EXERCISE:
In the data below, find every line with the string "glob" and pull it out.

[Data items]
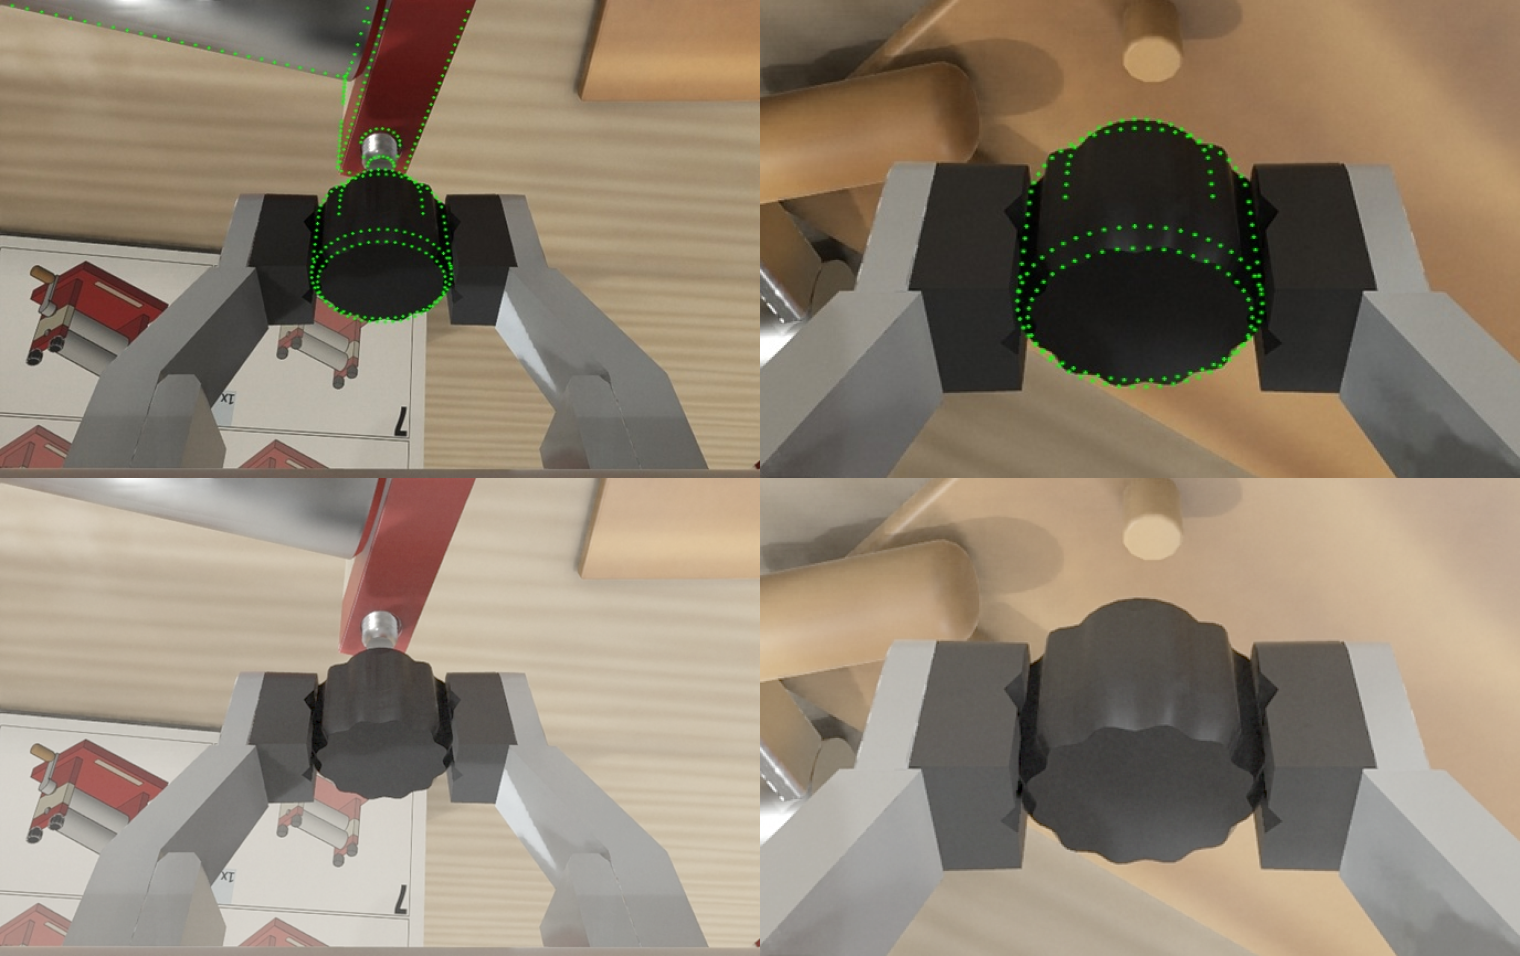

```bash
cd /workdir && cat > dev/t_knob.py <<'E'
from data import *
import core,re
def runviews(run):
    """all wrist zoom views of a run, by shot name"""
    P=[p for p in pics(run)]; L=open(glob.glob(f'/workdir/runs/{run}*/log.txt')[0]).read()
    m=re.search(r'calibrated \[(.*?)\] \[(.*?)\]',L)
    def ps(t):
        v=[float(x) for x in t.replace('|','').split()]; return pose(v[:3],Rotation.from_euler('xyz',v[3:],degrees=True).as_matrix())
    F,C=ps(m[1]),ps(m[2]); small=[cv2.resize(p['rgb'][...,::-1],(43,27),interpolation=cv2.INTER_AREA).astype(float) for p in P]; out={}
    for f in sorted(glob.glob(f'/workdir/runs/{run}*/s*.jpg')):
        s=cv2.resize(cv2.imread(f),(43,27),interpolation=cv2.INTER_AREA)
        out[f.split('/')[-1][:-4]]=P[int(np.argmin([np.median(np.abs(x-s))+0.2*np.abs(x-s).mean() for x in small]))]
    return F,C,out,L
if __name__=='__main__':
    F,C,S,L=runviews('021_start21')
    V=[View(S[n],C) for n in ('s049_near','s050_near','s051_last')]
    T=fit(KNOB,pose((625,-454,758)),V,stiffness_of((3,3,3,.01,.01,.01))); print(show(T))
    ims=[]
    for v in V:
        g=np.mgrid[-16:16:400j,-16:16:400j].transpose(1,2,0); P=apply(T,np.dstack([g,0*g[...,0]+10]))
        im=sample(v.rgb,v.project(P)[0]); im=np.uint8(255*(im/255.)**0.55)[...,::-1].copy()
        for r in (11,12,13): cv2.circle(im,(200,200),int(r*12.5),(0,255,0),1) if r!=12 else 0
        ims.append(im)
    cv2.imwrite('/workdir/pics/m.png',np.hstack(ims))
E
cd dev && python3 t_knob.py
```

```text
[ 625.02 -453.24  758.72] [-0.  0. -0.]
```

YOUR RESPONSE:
    P=[p for p in pics(run)]; L=open(glob.glob(f'/workdir/runs/{run}*/log.txt')[0]).read()
    for f in sorted(glob.glob(f'/workdir/runs/{run}*/s*.jpg')):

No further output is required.